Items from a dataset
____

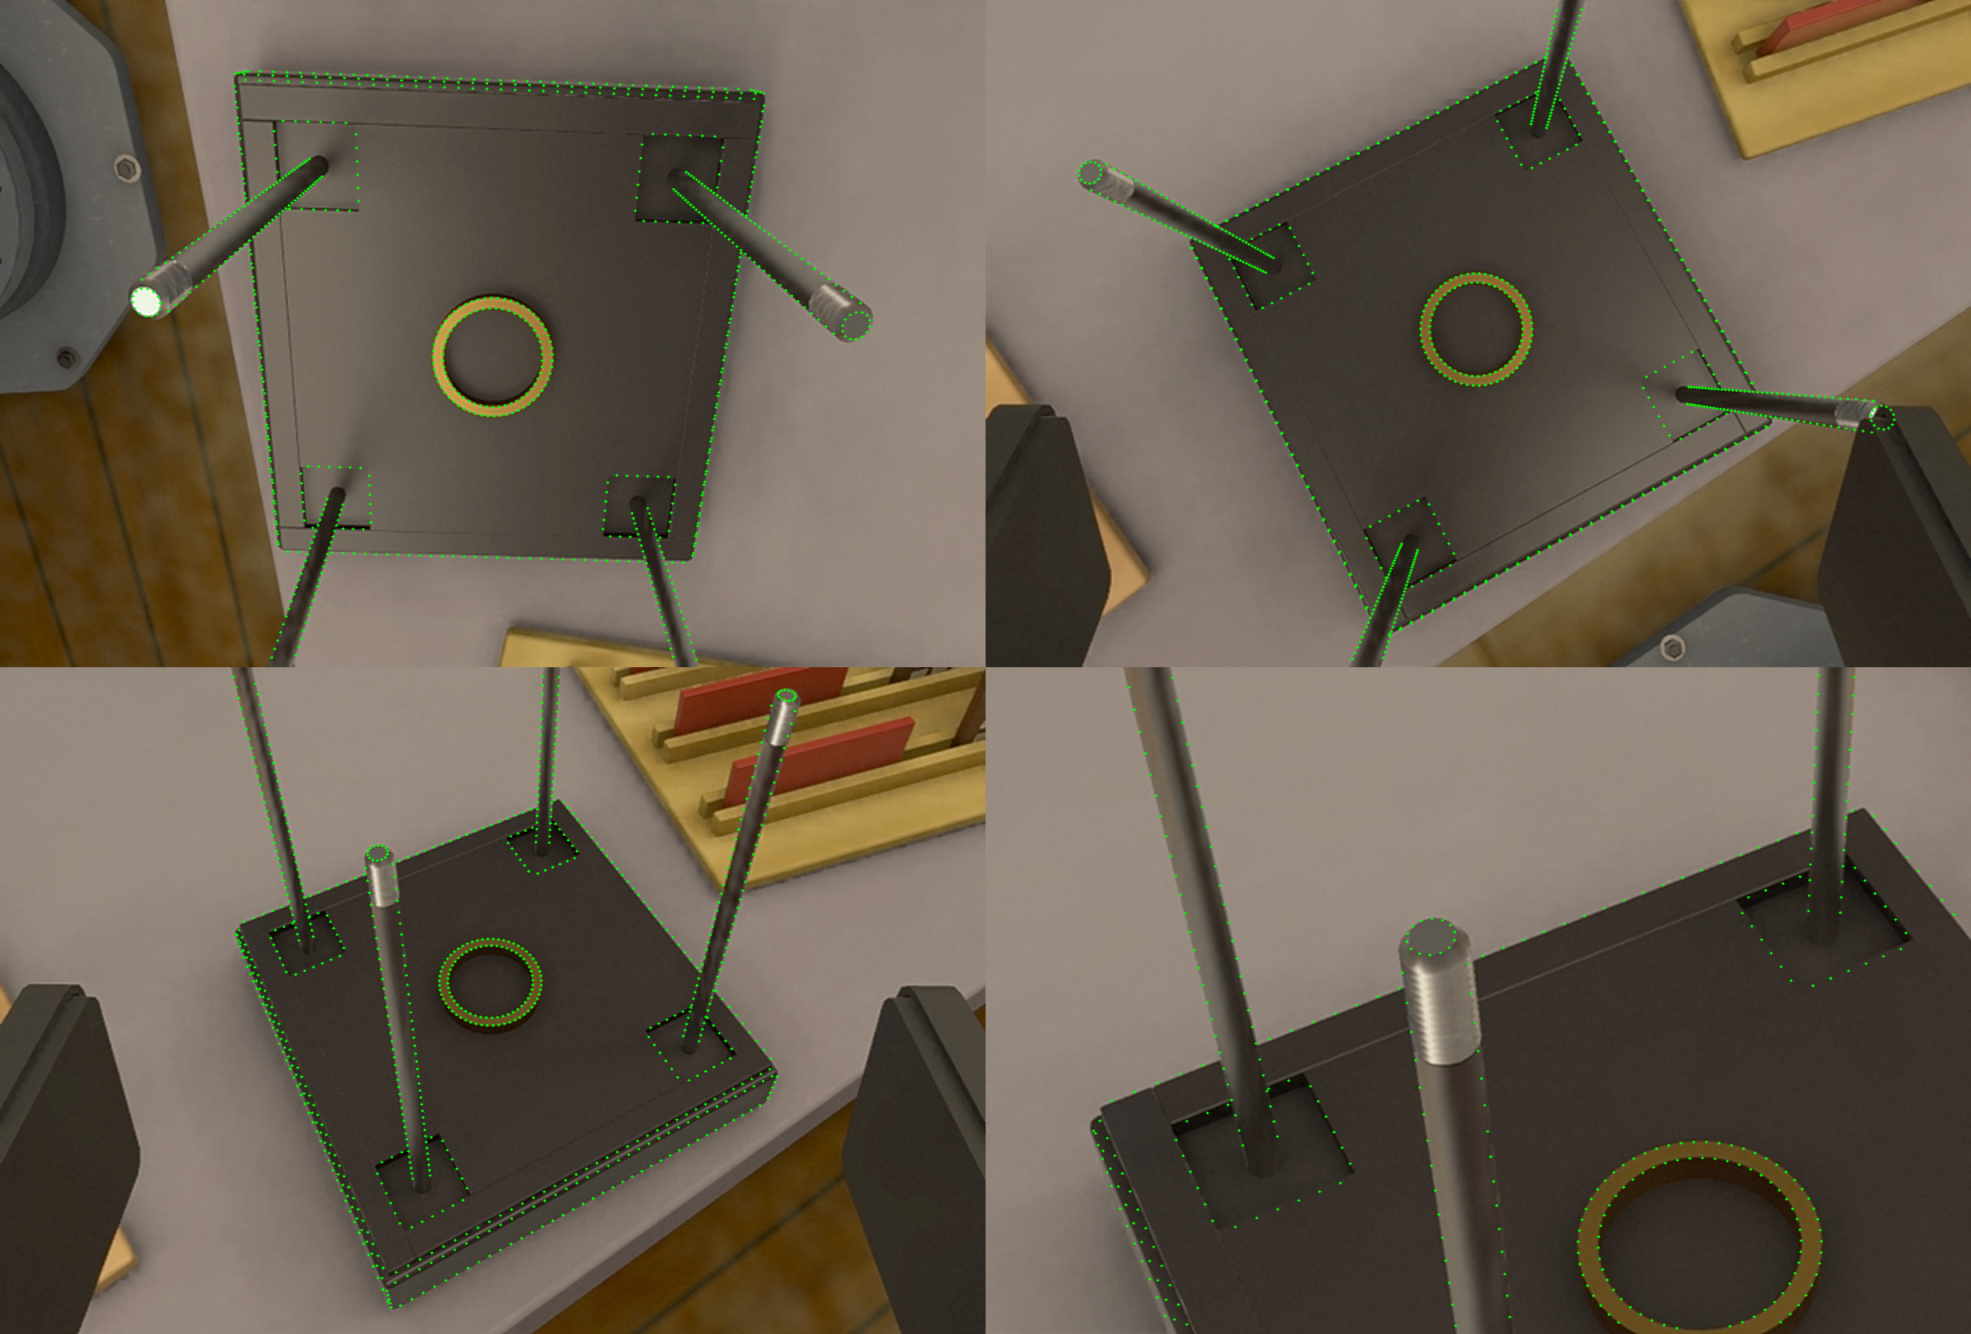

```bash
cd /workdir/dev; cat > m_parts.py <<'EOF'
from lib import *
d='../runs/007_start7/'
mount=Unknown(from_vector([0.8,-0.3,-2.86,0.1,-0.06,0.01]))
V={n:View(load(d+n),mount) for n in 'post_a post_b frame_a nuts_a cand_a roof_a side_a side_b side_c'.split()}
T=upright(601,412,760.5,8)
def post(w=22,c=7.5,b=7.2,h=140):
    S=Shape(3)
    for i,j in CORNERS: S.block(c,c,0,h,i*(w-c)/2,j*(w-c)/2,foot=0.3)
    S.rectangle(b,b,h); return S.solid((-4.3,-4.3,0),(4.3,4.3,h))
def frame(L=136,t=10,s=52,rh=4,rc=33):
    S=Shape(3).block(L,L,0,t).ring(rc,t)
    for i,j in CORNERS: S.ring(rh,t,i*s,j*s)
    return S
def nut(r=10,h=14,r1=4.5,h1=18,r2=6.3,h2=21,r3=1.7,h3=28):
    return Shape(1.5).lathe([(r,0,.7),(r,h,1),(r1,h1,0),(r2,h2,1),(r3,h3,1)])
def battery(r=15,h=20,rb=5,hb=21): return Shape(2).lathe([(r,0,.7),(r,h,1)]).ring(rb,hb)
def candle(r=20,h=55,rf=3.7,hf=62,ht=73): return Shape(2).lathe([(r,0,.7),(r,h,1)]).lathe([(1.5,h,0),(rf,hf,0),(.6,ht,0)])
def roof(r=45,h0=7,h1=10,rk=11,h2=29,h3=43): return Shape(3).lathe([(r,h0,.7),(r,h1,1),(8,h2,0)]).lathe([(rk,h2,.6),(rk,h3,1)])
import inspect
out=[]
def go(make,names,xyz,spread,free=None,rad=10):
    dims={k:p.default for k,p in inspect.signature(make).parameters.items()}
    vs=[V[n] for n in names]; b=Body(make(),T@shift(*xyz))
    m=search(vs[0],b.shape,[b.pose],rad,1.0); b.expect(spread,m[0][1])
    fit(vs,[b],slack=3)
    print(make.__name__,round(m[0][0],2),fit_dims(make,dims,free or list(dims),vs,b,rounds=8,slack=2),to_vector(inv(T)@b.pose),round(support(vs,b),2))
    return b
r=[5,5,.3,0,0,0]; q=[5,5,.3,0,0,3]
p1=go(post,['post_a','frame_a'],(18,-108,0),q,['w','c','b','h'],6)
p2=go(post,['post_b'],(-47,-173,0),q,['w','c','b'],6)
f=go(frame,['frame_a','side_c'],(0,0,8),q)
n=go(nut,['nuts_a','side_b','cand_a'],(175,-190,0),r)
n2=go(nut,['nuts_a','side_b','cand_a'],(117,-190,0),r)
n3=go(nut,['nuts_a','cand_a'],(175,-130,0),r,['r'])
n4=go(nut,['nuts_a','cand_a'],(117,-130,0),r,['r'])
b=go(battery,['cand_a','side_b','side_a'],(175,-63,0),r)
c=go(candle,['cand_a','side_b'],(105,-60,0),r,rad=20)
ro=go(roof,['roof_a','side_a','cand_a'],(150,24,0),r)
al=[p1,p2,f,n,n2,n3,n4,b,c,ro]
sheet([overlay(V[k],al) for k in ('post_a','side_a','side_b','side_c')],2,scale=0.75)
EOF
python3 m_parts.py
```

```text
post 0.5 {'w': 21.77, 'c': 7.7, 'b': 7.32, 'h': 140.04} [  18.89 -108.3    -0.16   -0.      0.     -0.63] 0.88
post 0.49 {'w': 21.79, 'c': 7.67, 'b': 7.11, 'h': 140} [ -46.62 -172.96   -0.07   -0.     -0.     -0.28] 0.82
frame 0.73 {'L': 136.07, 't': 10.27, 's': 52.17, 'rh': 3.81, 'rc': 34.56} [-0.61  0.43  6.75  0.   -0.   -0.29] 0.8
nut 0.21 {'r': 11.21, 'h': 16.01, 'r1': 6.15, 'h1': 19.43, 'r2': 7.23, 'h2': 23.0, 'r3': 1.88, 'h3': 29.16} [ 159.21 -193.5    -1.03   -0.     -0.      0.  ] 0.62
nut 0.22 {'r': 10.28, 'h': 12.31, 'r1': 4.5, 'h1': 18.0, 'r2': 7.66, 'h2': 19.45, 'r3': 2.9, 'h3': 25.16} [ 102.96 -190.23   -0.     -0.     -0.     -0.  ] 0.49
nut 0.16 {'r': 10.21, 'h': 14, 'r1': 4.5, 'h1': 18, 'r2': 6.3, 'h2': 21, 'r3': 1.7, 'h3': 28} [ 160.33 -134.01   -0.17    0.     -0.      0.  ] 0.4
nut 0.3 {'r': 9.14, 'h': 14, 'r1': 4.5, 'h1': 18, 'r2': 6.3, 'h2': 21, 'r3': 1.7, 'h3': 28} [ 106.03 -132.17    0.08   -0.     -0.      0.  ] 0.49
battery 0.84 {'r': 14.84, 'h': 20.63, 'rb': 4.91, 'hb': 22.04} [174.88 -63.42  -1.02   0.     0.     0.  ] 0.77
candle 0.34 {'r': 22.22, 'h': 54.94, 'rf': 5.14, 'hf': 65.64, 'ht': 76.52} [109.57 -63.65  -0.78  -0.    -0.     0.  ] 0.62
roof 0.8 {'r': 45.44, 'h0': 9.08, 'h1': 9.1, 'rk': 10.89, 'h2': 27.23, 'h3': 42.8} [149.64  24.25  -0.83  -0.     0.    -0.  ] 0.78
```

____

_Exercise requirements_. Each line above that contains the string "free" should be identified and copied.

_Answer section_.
def go(make,names,xyz,spread,free=None,rad=10):
    print(make.__name__,round(m[0][0],2),fit_dims(make,dims,free or list(dims),vs,b,rounds=8,slack=2),to_vector(inv(T)@b.pose),round(support(vs,b),2))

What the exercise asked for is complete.